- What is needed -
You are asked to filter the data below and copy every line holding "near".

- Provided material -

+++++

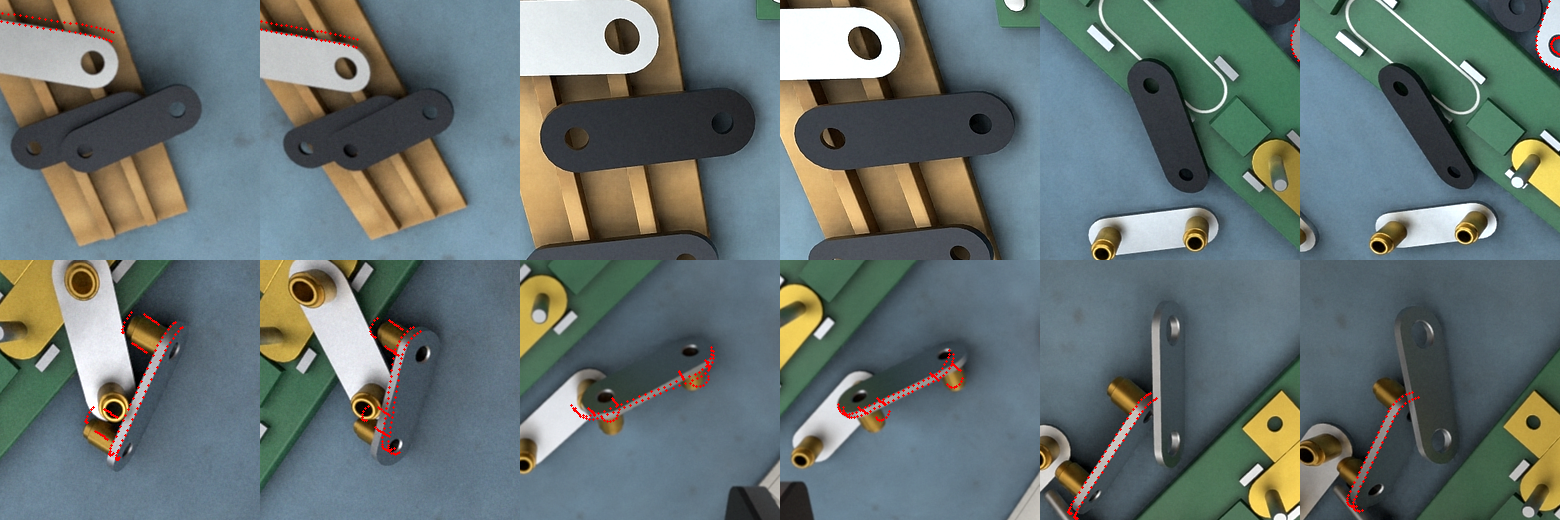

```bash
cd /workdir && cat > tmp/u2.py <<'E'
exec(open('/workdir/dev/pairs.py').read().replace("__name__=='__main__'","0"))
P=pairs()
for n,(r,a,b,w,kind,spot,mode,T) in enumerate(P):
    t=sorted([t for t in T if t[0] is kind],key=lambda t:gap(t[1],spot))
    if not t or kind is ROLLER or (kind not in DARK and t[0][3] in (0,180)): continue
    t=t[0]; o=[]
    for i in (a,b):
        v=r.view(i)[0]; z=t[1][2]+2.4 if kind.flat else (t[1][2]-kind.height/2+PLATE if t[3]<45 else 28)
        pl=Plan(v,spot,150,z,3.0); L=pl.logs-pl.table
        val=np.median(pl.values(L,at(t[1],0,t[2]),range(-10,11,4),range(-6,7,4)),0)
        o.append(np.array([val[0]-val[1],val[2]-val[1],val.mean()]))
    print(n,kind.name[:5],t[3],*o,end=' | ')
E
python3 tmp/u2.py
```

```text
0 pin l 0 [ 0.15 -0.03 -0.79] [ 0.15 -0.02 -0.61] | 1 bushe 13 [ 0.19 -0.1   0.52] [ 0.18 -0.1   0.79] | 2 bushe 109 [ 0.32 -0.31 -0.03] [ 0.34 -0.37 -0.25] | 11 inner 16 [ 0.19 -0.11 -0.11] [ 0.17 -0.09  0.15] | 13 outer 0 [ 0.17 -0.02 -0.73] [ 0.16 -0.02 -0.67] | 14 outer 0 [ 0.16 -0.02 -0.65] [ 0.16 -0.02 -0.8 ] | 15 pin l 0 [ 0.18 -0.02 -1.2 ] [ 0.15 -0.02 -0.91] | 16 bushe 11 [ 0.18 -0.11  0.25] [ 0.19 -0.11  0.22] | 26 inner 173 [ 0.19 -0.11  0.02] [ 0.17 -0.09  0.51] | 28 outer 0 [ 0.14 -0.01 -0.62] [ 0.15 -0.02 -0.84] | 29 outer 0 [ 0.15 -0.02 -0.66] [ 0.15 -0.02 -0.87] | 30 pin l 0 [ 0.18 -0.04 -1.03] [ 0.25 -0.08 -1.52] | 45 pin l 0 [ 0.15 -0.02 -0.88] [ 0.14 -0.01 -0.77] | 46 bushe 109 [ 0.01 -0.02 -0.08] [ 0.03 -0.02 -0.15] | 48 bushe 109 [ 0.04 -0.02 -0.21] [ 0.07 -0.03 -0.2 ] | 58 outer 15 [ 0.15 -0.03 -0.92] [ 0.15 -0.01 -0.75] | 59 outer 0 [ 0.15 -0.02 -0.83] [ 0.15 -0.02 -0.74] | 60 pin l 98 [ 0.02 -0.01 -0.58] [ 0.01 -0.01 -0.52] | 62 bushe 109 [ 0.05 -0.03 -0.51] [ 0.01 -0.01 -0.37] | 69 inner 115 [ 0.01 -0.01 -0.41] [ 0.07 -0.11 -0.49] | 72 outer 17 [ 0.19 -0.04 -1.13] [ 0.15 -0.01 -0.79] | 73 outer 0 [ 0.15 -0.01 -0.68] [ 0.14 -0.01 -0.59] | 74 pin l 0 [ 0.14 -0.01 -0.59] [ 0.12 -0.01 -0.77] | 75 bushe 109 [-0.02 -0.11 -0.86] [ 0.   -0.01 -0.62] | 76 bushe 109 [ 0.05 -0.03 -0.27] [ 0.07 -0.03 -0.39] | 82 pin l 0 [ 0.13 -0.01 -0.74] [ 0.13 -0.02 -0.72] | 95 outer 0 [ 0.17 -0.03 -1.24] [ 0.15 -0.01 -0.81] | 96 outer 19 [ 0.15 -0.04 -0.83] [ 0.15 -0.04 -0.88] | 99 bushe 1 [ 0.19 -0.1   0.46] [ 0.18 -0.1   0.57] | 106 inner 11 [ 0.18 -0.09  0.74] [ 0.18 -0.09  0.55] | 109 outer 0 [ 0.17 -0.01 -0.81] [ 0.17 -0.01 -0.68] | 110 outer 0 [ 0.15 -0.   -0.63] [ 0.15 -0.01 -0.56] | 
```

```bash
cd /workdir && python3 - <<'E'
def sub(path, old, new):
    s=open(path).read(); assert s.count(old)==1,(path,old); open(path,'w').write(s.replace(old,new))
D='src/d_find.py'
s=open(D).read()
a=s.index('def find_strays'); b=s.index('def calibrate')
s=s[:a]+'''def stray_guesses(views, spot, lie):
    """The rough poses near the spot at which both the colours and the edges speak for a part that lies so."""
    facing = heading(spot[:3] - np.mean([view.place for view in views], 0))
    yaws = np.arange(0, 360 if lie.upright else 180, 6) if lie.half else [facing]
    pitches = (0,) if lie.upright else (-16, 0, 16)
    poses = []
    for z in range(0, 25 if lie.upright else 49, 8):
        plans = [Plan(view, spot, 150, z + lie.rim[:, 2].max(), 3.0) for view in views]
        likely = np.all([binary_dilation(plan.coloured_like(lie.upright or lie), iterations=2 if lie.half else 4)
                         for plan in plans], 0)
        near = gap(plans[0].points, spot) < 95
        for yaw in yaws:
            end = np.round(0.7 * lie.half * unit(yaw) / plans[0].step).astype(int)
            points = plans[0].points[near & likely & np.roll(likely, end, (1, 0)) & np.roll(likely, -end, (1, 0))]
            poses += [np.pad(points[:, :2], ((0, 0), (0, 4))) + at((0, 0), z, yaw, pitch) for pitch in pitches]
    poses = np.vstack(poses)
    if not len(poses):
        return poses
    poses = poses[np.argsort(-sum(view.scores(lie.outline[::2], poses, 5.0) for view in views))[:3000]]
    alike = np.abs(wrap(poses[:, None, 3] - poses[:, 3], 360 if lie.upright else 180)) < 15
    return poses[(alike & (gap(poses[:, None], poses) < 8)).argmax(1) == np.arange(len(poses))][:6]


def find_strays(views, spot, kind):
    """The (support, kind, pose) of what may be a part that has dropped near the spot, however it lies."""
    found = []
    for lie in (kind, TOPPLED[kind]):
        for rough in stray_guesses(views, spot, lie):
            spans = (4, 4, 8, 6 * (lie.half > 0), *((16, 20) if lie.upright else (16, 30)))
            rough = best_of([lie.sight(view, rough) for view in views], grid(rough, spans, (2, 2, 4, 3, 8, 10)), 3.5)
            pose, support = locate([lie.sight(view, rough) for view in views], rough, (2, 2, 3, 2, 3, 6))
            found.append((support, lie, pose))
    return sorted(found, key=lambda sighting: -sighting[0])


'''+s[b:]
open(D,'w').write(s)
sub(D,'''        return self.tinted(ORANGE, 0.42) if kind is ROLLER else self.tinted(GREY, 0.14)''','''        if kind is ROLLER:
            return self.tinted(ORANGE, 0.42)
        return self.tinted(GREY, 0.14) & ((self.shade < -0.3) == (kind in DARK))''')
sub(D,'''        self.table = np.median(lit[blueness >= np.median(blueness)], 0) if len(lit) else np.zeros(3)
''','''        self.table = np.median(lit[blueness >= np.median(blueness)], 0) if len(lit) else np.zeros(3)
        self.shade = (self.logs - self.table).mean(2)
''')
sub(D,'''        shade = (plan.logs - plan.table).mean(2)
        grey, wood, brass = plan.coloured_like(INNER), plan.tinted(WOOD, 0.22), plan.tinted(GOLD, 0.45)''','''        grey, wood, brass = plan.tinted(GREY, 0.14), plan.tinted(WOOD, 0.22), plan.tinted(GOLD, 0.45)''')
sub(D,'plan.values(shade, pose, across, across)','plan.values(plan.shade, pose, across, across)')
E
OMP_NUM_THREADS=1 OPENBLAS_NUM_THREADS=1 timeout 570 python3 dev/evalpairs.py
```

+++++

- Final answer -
    """The rough poses near the spot at which both the colours and the edges speak for a part that lies so."""
        near = gap(plans[0].points, spot) < 95
            points = plans[0].points[near & likely & np.roll(likely, end, (1, 0)) & np.roll(likely, -end, (1, 0))]
    """The (support, kind, pose) of what may be a part that has dropped near the spot, however it lies."""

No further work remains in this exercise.